Between Text and Artifact provides teachers of biblical studies all the tools needed to integrate the most recent archaeological information into their teaching and scholarship. Thirteen essays were commissioned for this project from archaeologists and biblical scholars who teach in undergraduate, graduate, and seminary settings. The essays give practical advice about the best available literature and audio-visual material in the field of archaeology related to the Hebrew Bible, New Testament, early Judaism, women in the ancient world, and the Dead Sea Scrolls. When viewed alongside biblical literature, the archaeological record can help create new knowledge of the items, environments, and landscapes in the Bible and of the political and social motivations for events described in the text.Paperback edition available from the Society of Biblical Literature (www.sbl-site.org).

Excerpt

Milton C. Moreland, Shannon Burkes, and Melissa Aubin

For those who study the world of the Bible, the primary corpus of data is comprised by the biblical texts themselves. From these writings, we first acquaint ourselves with the social and literary surroundings presumed in biblical texts and the traditions they record. We relate the biblical materials to other ancient documents that, through comparison, might illuminate philological, historical, or theological problems. We trace motifs, explicate poetry, and observe characterization so that we might deepen our appreciation of how literary traditions were crafted. Depending on a scholar’s expertise, he or she might look for seams within the text to understand why and how redactors conducted their work. Alternatively, a scholar might examine distinctions among manuscripts themselves in order to determine which texts carry the greatest probability of providing earliest available readings. We perform these types of tasks because historical and literary-critical methods occupy the bulk of our training. Understanding the context of biblical literature with these tools provides some sense of the great cultural gap that separates contemporary readers from the texts’ initial producers and readers. Nevertheless, academic study of the Bible, largely achieved through historical-critical methods, omits a corpus of evidence that is germane to the task of contextualizing the generation and use of the texts and traditions that comprise the Bible.

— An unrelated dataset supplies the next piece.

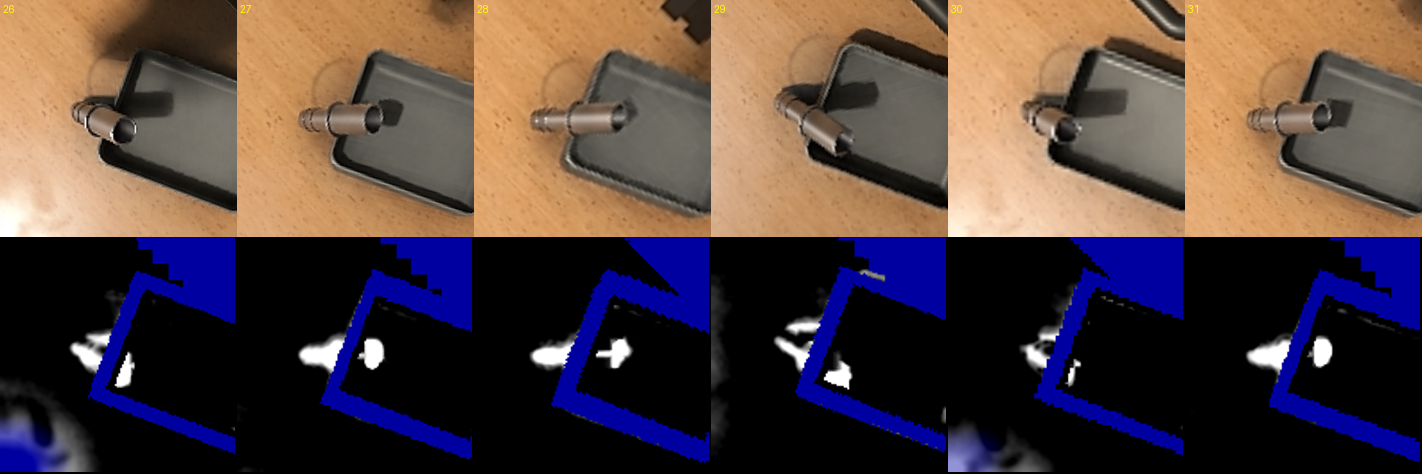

Given the strong motivation in much of our training to understand the social-historical context of biblical literature, to grasp something of the world in which it was created, and to reconstruct the historical scenarios that these texts presume, it is strange that we habitually exclude the immense corpus of archaeological data from our course of inquiry. After all, more than a free-floating network of documents and ideas, the cultures of the biblical world were ensconced in a rich mixture of objects. Some of these objects of material culture have been recovered and interpreted in the archaeological process.

Archaeological data contemporaneous to the texts that we study can allow us to visualize the items, environments, and landscapes taken for granted in the texts. Visual and material data can help us to unfold political . . .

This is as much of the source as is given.